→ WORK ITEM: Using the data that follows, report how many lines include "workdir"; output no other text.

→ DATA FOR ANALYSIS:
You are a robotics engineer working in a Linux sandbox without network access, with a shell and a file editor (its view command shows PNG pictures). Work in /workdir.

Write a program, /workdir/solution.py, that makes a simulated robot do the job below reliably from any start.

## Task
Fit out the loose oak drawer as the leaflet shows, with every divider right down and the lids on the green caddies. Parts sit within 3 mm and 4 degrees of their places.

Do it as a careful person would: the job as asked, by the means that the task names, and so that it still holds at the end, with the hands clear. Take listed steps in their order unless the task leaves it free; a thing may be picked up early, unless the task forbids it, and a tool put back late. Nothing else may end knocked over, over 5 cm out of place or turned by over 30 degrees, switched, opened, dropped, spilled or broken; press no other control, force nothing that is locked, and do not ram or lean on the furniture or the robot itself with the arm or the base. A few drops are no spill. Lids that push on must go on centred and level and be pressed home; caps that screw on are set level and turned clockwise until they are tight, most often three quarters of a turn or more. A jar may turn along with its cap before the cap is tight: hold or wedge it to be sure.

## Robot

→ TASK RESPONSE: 2